I’m all for holding the “rogue” LEO (individually) criminally responsible, but not for transferring their civil liability to “the state” which is simply all of us.
 
It'll be interesting to see if the predicted flood of frivolous litigation ensues.
My bet is that it will, because prisons are full of people who falsely claim innocence.

Also interesting is how policing practices are going to change. Might very well end up with simply letting criminals flee from the scene of the crime with no pursuit, so looking more like the cities where DAs have taken to refusing to charge some crimes.
 
Qualified immunity started off as an improvement on the old rule of "the king can do no wrong" complete immunity. When that was done away with, it seemed unreasonable for an officer, or other public employee, to be held liable for actions in "gray" areas, or where the law had recently changed, but the officer likely had no knowledge of that change. Clearly unreasonable actions would make him liable (No Officer Chauvin, 9 minutes is NOT a reasonable length of time to kneel on someone's neck). At the same time, officers were not required to be better legal scholars than the judges who had only recently contemplated their navels and come up with some new rule of law.

The qualified immunity standard was supposed to immunize an officer if he acted in a manner, or on a matter, where there had been no clear statute or case law finding that action, or similar actions, unreasonable. Unfortunately, judges are lawyers, with all the mental and attitudinal frailties evident in that profession. Thus, they established a rule that the situation previously adjudicated had to be Exactly the same, not just so close that any person with an ounce of common sense would know it covered this instance also. That standard is what caused the New Mexico legislature to repeal the immunity.

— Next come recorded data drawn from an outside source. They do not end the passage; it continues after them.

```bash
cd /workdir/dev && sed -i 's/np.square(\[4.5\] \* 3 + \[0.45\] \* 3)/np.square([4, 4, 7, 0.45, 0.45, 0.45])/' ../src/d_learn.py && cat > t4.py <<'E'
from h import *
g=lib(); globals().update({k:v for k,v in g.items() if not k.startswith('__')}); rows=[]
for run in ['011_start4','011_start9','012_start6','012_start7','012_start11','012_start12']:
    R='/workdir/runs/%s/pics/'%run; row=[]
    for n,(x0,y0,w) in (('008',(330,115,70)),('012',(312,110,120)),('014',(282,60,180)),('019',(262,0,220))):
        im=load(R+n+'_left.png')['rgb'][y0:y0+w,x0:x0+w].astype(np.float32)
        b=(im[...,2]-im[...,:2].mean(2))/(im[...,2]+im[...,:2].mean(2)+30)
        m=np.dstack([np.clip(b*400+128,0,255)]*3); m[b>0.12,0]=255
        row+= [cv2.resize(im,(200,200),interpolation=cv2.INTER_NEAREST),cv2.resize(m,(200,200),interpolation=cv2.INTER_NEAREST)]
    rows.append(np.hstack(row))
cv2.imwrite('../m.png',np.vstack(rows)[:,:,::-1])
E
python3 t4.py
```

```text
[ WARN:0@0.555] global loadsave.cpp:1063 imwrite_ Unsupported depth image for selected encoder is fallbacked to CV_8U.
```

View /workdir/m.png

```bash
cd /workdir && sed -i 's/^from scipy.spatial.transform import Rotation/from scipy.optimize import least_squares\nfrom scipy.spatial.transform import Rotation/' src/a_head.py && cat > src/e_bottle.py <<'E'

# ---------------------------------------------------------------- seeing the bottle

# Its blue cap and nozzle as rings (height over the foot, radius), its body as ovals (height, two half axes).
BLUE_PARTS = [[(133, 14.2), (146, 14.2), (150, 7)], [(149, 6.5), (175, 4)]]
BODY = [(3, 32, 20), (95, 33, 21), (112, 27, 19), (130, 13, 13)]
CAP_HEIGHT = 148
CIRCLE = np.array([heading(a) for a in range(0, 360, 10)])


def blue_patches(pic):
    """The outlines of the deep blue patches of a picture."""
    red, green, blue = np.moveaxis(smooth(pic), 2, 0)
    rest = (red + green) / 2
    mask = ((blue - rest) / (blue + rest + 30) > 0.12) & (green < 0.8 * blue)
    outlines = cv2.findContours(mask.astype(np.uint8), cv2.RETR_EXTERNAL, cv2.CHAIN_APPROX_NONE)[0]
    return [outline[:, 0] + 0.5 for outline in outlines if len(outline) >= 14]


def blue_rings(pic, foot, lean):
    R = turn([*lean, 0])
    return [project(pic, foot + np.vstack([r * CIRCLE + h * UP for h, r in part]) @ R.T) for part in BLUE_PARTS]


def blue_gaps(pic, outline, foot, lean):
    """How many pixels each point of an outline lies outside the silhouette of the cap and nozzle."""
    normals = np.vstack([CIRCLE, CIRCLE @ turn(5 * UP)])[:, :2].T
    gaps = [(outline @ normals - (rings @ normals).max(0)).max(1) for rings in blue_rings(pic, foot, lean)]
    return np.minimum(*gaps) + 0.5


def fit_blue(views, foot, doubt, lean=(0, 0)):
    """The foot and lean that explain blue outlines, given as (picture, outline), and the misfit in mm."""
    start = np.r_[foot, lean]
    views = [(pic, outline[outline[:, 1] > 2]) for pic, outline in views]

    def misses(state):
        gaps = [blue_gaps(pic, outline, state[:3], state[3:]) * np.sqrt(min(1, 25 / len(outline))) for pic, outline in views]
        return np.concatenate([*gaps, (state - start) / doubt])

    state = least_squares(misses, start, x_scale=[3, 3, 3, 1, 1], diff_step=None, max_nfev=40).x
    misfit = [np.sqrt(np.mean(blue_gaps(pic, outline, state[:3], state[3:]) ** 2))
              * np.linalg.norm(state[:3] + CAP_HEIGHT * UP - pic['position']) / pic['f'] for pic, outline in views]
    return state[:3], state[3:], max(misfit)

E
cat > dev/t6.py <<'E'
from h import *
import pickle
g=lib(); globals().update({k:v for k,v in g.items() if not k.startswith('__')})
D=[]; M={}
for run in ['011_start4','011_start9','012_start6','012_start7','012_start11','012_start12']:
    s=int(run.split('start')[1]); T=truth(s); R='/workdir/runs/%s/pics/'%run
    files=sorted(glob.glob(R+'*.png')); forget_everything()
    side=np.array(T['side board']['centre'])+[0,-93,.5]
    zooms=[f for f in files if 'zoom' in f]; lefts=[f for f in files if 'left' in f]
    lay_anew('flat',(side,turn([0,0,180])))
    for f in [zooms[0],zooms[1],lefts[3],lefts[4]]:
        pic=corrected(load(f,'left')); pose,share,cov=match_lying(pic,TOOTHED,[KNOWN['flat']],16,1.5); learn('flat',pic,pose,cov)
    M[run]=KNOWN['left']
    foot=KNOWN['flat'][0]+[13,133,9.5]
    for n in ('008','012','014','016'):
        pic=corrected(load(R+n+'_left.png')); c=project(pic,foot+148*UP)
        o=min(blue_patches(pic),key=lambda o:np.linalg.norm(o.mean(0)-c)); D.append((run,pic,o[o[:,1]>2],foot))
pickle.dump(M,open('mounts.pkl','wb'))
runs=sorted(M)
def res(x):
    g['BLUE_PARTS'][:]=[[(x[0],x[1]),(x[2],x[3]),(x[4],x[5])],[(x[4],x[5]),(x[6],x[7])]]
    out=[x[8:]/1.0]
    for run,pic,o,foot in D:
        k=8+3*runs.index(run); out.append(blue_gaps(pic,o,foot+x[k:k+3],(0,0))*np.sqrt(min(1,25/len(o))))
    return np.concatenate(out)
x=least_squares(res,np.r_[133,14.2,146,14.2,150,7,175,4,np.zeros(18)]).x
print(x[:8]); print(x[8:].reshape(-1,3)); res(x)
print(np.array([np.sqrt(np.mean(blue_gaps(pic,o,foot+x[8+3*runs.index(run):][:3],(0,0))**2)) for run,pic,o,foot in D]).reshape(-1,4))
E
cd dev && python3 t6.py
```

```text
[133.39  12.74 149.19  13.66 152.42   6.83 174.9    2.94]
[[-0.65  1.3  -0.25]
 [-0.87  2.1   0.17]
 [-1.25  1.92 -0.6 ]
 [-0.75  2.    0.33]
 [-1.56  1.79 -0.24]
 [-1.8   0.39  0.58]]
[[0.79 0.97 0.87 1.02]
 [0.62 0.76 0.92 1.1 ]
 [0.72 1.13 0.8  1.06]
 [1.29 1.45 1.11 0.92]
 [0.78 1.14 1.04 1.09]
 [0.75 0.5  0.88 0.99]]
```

Unfortunately, this also is a wide swing of the pendulum, which has already resulted in insurance companies quoting much higher rates to local governments for liability coverage. This may result in unintended consequences such as loss of volunteer fire departments and other public services, even the abandonment of police functions by some municipalities. All of this might have been avoided if courts had acted with a little more common sense.
Eh i doubt it. The problem with QI with police unlike with the fire department is the police can initiate aggressive violence if you dont comply with them. It gives them more power than any other public service and the courts have been unreasonably strict on precedent which makes it nearly impossible to make reasonable changes in the standard.
 
I hope the new law works as intended?

I think it will have a chilling effect on good officers who are just trying to protect society. If that happens society will suffer the unattended results. Increase in criminal activity.
It is a tricky thing, and without qualified immunity, what generally happens is that police and other government workers just lay back and don't take action if they can be sued or lose their pensions if they are second guessed.

Removing qualified immunity only makes sense when it can be clearly determined that the government agent acted willfully outside the law, the policy, and without reasonable care. A determination which should be decided by a judge. Remove qualified immunity and in an extreme case you could have a paramedic decide to not move an injured motorist from a burning car without a back brace, because he might get sued and lose his job and his pension if by moving the patient under that extreme circumstance without a back board, he may cause further spinal injury.

If New Mexico has made this step, then it will be great news for injury lawyers and doughnut shops in that state. Lawyers will be out patrolling for lawsuits, and all the cops will just lay back and draw a salary and wait for retirement while keep doughnut shops safe, but not the public in general.